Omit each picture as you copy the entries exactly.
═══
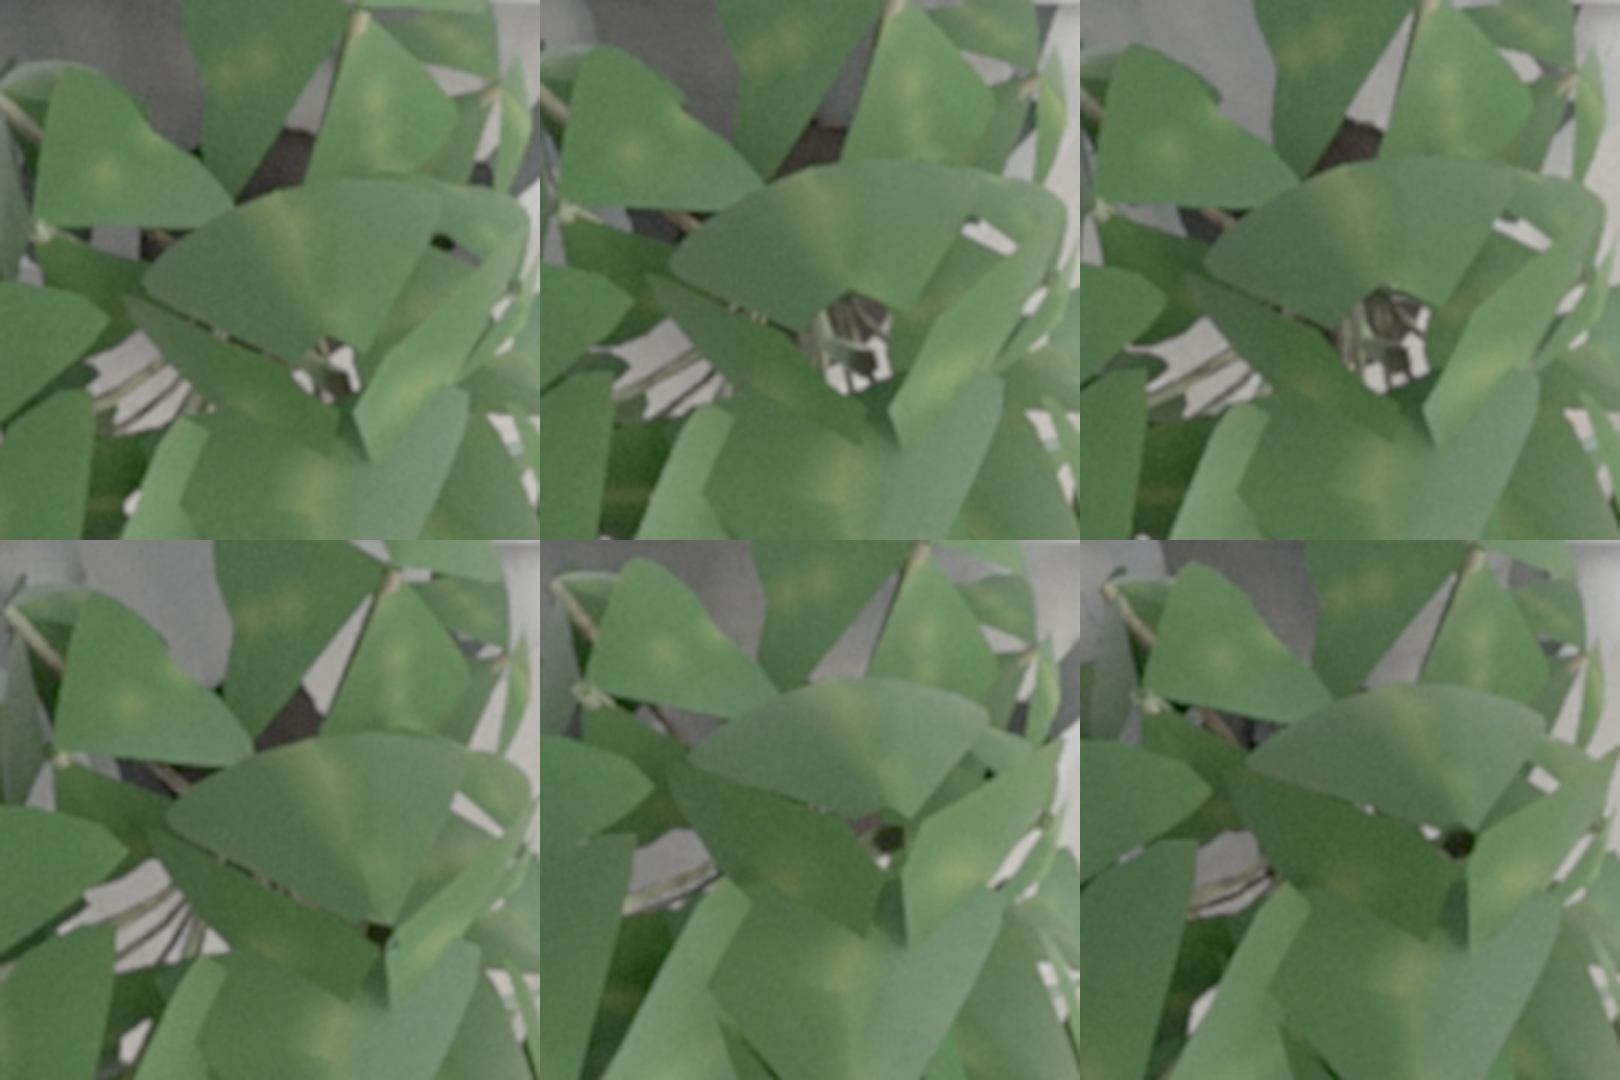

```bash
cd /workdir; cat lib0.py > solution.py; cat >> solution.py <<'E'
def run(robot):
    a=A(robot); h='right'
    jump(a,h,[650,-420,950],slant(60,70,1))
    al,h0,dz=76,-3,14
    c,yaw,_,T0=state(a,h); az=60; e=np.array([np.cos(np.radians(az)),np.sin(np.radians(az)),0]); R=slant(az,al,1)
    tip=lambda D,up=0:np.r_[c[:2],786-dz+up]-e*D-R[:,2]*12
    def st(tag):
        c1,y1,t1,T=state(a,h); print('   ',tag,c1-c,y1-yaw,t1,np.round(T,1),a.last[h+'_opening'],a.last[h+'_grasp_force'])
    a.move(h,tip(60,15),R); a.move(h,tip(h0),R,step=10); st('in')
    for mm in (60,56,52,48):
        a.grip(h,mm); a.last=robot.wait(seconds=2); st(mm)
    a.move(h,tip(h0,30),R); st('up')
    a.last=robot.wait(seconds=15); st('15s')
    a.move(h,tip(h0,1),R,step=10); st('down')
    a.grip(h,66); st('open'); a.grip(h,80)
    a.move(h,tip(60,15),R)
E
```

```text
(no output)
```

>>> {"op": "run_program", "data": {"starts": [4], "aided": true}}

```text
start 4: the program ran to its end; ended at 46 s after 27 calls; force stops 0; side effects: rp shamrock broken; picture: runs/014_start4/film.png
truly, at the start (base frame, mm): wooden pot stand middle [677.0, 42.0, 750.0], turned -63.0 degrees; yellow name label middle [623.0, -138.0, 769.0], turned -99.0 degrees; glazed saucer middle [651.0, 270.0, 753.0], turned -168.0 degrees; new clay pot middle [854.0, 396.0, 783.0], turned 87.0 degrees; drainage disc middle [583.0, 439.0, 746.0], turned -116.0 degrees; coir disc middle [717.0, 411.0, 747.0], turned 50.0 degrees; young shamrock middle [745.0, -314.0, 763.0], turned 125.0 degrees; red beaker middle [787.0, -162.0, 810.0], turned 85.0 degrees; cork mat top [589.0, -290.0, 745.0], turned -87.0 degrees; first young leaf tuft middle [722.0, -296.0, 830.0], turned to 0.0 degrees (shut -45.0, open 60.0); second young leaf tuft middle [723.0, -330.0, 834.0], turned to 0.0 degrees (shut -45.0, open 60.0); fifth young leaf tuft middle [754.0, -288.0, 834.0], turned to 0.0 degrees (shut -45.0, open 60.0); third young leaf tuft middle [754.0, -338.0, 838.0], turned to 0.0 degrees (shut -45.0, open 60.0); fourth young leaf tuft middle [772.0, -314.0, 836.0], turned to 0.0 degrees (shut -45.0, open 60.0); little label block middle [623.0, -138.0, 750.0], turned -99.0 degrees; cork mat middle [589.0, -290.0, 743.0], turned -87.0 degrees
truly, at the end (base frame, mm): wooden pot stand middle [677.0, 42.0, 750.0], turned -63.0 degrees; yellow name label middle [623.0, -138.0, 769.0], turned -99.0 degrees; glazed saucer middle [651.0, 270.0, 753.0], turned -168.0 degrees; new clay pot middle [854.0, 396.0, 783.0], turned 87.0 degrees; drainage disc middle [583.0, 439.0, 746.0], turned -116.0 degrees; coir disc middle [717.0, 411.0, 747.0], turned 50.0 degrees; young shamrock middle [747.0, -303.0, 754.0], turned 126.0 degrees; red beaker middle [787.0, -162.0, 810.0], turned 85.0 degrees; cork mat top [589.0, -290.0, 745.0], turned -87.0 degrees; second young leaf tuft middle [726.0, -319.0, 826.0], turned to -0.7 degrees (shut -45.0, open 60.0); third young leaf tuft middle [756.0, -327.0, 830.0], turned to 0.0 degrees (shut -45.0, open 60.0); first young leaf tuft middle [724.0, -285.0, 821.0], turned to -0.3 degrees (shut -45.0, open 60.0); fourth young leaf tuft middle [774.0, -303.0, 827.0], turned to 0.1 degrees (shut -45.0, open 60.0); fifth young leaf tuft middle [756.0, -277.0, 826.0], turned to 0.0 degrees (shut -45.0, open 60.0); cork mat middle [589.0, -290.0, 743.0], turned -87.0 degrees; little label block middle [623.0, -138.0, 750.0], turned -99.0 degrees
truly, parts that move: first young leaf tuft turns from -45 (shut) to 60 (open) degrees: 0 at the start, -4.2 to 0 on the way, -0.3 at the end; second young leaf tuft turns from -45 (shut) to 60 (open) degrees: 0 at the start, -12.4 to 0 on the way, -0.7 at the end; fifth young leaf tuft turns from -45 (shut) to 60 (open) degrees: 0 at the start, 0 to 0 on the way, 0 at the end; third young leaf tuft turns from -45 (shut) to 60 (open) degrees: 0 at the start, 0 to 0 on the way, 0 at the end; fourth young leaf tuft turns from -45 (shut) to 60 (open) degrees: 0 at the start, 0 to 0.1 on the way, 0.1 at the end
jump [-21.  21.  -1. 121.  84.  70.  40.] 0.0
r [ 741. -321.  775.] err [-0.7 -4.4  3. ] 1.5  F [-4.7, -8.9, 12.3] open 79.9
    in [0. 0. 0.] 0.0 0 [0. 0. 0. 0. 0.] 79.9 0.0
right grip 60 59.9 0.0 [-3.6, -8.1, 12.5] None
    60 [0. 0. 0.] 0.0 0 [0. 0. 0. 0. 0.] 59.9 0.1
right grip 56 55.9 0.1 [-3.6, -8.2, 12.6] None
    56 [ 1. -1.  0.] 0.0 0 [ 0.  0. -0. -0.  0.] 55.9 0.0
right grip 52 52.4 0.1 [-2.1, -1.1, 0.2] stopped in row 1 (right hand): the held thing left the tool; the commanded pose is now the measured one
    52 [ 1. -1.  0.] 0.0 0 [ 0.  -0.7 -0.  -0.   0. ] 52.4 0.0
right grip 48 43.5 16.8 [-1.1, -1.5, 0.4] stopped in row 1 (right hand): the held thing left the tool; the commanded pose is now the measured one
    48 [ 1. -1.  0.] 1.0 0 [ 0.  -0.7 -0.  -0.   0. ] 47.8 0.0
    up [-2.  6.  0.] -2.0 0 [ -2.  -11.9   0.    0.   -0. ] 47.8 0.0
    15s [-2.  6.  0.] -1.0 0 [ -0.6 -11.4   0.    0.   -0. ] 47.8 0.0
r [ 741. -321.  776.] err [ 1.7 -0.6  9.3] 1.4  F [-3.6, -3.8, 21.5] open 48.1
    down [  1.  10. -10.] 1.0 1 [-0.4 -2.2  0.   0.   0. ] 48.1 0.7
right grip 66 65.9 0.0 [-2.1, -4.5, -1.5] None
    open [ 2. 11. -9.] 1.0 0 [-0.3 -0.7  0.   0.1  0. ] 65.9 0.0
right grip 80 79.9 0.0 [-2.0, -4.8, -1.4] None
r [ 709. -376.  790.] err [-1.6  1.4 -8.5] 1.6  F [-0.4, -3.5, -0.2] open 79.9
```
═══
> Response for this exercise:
```bash
cd /workdir; cat lib0.py > solution.py; cat >> solution.py <<'E'
def run(robot):
    a=A(robot); h='right'
    jump(a,h,[650,-420,950],slant(60,70,1))
    al,h0,dz=76,-3,14
    c,yaw,_,T0=state(a,h); az=60; e=np.array([np.cos(np.radians(az)),np.sin(np.radians(az)),0]); R=slant(az,al,1)
    tip=lambda D,up=0:np.r_[c[:2],786-dz+up]-e*D-R[:,2]*12
    def st(tag):
        c1,y1,t1,T=state(a,h); print('   ',tag,c1-c,y1-yaw,t1,np.round(T,1),a.last[h+'_opening'],a.last[h+'_grasp_force'])
    a.move(h,tip(60,15),R); a.move(h,tip(h0),R,step=10); st('in')
    for mm in (60,56,52,48):
        a.grip(h,mm); a.last=robot.wait(seconds=2); st(mm)
    a.move(h,tip(h0,30),R); st('up')
    a.last=robot.wait(seconds=15); st('15s')
    a.move(h,tip(h0,1),R,step=10); st('down')
    a.grip(h,66); st('open'); a.grip(h,80)
    a.move(h,tip(60,15),R)
E
```

```text
(no output)
```

>>> {"op": "run_program", "data": {"starts": [4], "aided": true}}

```text
start 4: the program ran to its end; ended at 46 s after 27 calls; force stops 0; side effects: rp shamrock broken; picture: runs/014_start4/film.png
truly, at the start (base frame, mm): wooden pot stand middle [677.0, 42.0, 750.0], turned -63.0 degrees; yellow name label middle [623.0, -138.0, 769.0], turned -99.0 degrees; glazed saucer middle [651.0, 270.0, 753.0], turned -168.0 degrees; new clay pot middle [854.0, 396.0, 783.0], turned 87.0 degrees; drainage disc middle [583.0, 439.0, 746.0], turned -116.0 degrees; coir disc middle [717.0, 411.0, 747.0], turned 50.0 degrees; young shamrock middle [745.0, -314.0, 763.0], turned 125.0 degrees; red beaker middle [787.0, -162.0, 810.0], turned 85.0 degrees; cork mat top [589.0, -290.0, 745.0], turned -87.0 degrees; first young leaf tuft middle [722.0, -296.0, 830.0], turned to 0.0 degrees (shut -45.0, open 60.0); second young leaf tuft middle [723.0, -330.0, 834.0], turned to 0.0 degrees (shut -45.0, open 60.0); fifth young leaf tuft middle [754.0, -288.0, 834.0], turned to 0.0 degrees (shut -45.0, open 60.0); third young leaf tuft middle [754.0, -338.0, 838.0], turned to 0.0 degrees (shut -45.0, open 60.0); fourth young leaf tuft middle [772.0, -314.0, 836.0], turned to 0.0 degrees (shut -45.0, open 60.0); little label block middle [623.0, -138.0, 750.0], turned -99.0 degrees; cork mat middle [589.0, -290.0, 743.0], turned -87.0 degrees
truly, at the end (base frame, mm): wooden pot stand middle [677.0, 42.0, 750.0], turned -63.0 degrees; yellow name label middle [623.0, -138.0, 769.0], turned -99.0 degrees; glazed saucer middle [651.0, 270.0, 753.0], turned -168.0 degrees; new clay pot middle [854.0, 396.0, 783.0], turned 87.0 degrees; drainage disc middle [583.0, 439.0, 746.0], turned -116.0 degrees; coir disc middle [717.0, 411.0, 747.0], turned 50.0 degrees; young shamrock middle [747.0, -303.0, 754.0], turned 126.0 degrees; red beaker middle [787.0, -162.0, 810.0], turned 85.0 degrees; cork mat top [589.0, -290.0, 745.0], turned -87.0 degrees; second young leaf tuft middle [726.0, -319.0, 826.0], turned to -0.7 degrees (shut -45.0, open 60.0); third young leaf tuft middle [756.0, -327.0, 830.0], turned to 0.0 degrees (shut -45.0, open 60.0); first young leaf tuft middle [724.0, -285.0, 821.0], turned to -0.3 degrees (shut -45.0, open 60.0); fourth young leaf tuft middle [774.0, -303.0, 827.0], turned to 0.1 degrees (shut -45.0, open 60.0); fifth young leaf tuft middle [756.0, -277.0, 826.0], turned to 0.0 degrees (shut -45.0, open 60.0); cork mat middle [589.0, -290.0, 743.0], turned -87.0 degrees; little label block middle [623.0, -138.0, 750.0], turned -99.0 degrees
truly, parts that move: first young leaf tuft turns from -45 (shut) to 60 (open) degrees: 0 at the start, -4.2 to 0 on the way, -0.3 at the end; second young leaf tuft turns from -45 (shut) to 60 (open) degrees: 0 at the start, -12.4 to 0 on the way, -0.7 at the end; fifth young leaf tuft turns from -45 (shut) to 60 (open) degrees: 0 at the start, 0 to 0 on the way, 0 at the end; third young leaf tuft turns from -45 (shut) to 60 (open) degrees: 0 at the start, 0 to 0 on the way, 0 at the end; fourth young leaf tuft turns from -45 (shut) to 60 (open) degrees: 0 at the start, 0 to 0.1 on the way, 0.1 at the end
jump [-21.  21.  -1. 121.  84.  70.  40.] 0.0
r [ 741. -321.  775.] err [-0.7 -4.4  3. ] 1.5  F [-4.7, -8.9, 12.3] open 79.9
    in [0. 0. 0.] 0.0 0 [0. 0. 0. 0. 0.] 79.9 0.0
right grip 60 59.9 0.0 [-3.6, -8.1, 12.5] None
    60 [0. 0. 0.] 0.0 0 [0. 0. 0. 0. 0.] 59.9 0.1
right grip 56 55.9 0.1 [-3.6, -8.2, 12.6] None
    56 [ 1. -1.  0.] 0.0 0 [ 0.  0. -0. -0.  0.] 55.9 0.0
right grip 52 52.4 0.1 [-2.1, -1.1, 0.2] stopped in row 1 (right hand): the held thing left the tool; the commanded pose is now the measured one
    52 [ 1. -1.  0.] 0.0 0 [ 0.  -0.7 -0.  -0.   0. ] 52.4 0.0
right grip 48 43.5 16.8 [-1.1, -1.5, 0.4] stopped in row 1 (right hand): the held thing left the tool; the commanded pose is now the measured one
    48 [ 1. -1.  0.] 1.0 0 [ 0.  -0.7 -0.  -0.   0. ] 47.8 0.0
    up [-2.  6.  0.] -2.0 0 [ -2.  -11.9   0.    0.   -0. ] 47.8 0.0
    15s [-2.  6.  0.] -1.0 0 [ -0.6 -11.4   0.    0.   -0. ] 47.8 0.0
r [ 741. -321.  776.] err [ 1.7 -0.6  9.3] 1.4  F [-3.6, -3.8, 21.5] open 48.1
    down [  1.  10. -10.] 1.0 1 [-0.4 -2.2  0.   0.   0. ] 48.1 0.7
right grip 66 65.9 0.0 [-2.1, -4.5, -1.5] None
    open [ 2. 11. -9.] 1.0 0 [-0.3 -0.7  0.   0.1  0. ] 65.9 0.0
right grip 80 79.9 0.0 [-2.0, -4.8, -1.4] None
r [ 709. -376.  790.] err [-1.6  1.4 -8.5] 1.6  F [-0.4, -3.5, -0.2] open 79.9
```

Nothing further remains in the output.